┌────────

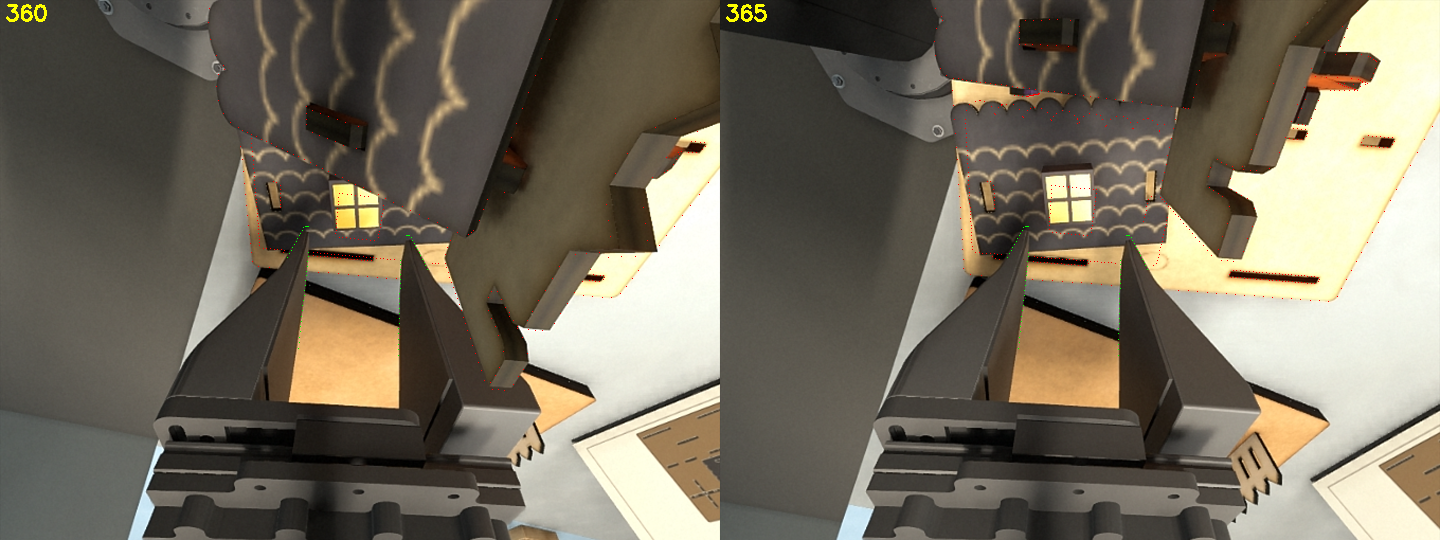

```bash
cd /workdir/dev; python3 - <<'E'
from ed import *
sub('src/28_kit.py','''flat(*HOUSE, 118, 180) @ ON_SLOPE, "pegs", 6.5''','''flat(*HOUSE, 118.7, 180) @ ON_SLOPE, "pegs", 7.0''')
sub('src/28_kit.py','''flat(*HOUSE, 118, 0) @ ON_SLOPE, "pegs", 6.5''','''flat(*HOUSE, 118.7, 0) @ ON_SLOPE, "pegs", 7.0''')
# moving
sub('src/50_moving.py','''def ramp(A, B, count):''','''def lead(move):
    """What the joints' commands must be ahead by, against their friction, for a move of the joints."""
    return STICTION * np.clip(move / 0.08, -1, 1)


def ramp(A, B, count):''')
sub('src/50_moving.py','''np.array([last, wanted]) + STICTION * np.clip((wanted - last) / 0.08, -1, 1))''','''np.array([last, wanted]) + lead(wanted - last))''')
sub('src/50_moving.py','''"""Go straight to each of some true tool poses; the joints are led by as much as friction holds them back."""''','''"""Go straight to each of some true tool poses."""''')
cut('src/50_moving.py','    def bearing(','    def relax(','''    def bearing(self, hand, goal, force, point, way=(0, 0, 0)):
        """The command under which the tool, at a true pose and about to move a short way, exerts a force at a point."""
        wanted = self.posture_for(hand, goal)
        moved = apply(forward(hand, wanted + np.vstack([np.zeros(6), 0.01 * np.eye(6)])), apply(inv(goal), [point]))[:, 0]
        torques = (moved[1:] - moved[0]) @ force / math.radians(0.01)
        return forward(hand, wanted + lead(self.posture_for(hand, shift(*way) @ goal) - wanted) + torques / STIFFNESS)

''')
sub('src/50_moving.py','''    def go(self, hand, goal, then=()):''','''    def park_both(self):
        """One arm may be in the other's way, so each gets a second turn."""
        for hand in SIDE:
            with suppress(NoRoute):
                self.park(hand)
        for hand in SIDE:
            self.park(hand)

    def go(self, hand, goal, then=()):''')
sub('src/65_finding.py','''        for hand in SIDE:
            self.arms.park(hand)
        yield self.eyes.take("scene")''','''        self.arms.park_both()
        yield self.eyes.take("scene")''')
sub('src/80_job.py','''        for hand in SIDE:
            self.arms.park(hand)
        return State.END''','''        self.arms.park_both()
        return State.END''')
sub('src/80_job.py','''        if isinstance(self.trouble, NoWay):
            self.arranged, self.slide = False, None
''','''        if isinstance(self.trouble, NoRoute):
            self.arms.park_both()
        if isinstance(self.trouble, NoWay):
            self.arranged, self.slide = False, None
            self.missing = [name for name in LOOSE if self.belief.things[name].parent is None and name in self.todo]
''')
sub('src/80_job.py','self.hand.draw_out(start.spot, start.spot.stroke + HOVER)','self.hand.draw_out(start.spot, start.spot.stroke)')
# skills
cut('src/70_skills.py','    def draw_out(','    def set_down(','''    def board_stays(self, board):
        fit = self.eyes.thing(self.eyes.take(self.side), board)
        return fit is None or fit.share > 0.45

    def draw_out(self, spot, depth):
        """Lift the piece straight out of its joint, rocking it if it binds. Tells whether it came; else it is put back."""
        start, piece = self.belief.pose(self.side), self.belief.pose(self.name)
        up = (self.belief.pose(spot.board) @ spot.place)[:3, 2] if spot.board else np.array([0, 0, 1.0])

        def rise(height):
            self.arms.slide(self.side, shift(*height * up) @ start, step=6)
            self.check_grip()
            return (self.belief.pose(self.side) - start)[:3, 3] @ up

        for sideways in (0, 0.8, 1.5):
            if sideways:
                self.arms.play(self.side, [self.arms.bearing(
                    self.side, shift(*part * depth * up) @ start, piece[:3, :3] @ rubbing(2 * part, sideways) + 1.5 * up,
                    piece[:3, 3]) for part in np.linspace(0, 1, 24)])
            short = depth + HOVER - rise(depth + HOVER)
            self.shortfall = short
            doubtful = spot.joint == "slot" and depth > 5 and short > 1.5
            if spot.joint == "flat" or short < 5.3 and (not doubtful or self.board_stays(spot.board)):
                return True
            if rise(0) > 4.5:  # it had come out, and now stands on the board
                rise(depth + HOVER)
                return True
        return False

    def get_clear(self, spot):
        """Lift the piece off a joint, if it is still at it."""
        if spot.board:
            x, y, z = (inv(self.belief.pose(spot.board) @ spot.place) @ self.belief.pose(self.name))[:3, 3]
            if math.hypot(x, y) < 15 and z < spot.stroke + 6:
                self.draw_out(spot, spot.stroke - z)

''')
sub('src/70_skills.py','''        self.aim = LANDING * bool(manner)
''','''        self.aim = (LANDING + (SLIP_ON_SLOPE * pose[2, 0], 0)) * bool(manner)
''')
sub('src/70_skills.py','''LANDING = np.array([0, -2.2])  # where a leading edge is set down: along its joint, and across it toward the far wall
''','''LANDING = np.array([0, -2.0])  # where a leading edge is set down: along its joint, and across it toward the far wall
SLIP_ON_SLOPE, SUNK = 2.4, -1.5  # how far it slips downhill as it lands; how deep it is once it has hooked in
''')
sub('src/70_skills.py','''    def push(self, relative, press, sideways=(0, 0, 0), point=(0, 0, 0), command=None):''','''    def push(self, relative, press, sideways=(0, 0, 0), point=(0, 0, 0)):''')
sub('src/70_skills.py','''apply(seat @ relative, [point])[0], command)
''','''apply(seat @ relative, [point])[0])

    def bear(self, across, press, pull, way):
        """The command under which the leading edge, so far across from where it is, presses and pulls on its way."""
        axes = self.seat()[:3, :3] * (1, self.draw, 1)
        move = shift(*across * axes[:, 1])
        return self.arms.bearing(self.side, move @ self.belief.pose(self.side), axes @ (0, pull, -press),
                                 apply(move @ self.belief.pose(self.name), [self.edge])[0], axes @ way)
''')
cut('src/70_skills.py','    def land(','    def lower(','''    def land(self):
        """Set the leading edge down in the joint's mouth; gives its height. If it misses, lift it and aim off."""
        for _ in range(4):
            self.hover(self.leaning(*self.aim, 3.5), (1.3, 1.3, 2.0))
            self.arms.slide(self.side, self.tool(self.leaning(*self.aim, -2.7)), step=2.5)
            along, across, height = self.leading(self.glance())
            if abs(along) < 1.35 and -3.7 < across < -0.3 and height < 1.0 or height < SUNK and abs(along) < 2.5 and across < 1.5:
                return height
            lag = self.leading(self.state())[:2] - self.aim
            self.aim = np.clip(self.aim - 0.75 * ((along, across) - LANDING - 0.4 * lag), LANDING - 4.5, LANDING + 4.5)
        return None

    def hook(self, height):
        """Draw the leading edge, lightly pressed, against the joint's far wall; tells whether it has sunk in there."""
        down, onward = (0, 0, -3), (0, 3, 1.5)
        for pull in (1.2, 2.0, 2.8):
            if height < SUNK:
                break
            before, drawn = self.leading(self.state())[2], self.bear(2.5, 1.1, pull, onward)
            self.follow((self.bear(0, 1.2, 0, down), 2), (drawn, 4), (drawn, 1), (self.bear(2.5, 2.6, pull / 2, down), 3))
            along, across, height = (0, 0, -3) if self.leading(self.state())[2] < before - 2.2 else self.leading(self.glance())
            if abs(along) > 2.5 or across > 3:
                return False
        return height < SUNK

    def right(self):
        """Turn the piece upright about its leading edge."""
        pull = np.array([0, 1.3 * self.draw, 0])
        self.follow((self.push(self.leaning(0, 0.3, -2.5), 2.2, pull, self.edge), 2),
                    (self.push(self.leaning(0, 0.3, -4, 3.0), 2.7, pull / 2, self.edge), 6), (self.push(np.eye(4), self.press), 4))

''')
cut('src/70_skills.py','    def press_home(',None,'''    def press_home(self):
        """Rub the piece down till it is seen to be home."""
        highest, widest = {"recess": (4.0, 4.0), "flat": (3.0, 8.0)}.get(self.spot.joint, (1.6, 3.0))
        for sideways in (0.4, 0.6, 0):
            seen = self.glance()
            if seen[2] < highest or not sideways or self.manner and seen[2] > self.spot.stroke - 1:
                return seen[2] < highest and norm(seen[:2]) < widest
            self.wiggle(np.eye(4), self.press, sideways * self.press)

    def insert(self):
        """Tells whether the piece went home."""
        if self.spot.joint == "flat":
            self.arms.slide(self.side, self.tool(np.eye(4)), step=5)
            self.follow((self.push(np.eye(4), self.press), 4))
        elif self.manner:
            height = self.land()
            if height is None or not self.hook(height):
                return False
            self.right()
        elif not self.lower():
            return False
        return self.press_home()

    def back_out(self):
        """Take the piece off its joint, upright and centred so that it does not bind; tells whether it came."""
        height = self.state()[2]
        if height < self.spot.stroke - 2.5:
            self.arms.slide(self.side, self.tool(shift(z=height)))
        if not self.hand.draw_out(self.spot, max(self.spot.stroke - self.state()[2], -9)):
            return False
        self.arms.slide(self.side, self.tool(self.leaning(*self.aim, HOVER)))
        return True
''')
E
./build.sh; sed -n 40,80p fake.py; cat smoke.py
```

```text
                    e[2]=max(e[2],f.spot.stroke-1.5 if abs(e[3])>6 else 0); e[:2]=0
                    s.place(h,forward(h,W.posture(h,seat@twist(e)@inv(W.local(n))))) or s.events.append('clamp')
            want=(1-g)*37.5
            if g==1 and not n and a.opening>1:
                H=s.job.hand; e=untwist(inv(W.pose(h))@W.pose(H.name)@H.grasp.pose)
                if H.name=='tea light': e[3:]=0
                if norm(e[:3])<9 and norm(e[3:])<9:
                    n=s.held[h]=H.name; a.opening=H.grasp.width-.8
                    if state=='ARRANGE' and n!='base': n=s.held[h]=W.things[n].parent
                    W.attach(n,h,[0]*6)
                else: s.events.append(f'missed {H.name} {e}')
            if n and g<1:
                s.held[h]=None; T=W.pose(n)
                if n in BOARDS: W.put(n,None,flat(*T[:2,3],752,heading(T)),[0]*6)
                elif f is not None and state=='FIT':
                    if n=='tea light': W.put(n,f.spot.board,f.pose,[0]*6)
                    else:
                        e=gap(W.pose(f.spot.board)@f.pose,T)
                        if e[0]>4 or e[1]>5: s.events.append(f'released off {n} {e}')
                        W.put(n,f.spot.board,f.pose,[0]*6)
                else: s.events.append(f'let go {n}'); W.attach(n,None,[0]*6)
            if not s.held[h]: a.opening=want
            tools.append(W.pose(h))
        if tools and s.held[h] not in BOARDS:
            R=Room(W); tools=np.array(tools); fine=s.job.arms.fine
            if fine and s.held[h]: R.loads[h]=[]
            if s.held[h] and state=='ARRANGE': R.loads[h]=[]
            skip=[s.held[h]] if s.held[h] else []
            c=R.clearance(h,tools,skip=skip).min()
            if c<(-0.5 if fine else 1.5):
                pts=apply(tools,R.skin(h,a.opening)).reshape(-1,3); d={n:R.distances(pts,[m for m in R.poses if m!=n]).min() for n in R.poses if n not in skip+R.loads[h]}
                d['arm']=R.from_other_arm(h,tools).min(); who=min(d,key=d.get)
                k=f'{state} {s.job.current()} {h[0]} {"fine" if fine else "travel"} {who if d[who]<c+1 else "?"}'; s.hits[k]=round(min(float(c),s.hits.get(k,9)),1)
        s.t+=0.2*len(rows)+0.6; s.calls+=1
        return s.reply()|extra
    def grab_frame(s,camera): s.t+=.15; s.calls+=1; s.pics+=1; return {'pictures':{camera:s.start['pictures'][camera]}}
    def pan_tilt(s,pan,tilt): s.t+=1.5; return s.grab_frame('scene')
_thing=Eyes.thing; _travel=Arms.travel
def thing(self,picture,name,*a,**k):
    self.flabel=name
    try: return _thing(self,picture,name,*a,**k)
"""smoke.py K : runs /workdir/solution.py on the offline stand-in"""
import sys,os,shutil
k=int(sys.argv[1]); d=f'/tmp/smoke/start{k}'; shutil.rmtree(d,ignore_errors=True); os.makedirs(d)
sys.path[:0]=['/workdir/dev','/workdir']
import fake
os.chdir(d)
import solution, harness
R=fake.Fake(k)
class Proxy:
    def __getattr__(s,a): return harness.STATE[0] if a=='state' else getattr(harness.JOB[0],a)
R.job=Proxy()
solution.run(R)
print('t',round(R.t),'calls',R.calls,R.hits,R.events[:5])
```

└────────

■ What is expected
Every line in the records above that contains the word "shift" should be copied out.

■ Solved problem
        return forward(hand, wanted + lead(self.posture_for(hand, shift(*way) @ goal) - wanted) + torques / STIFFNESS)
            self.arms.slide(self.side, shift(*height * up) @ start, step=6)
                    self.side, shift(*part * depth * up) @ start, piece[:3, :3] @ rubbing(2 * part, sideways) + 1.5 * up,
        move = shift(*across * axes[:, 1])
            self.arms.slide(self.side, self.tool(shift(z=height)))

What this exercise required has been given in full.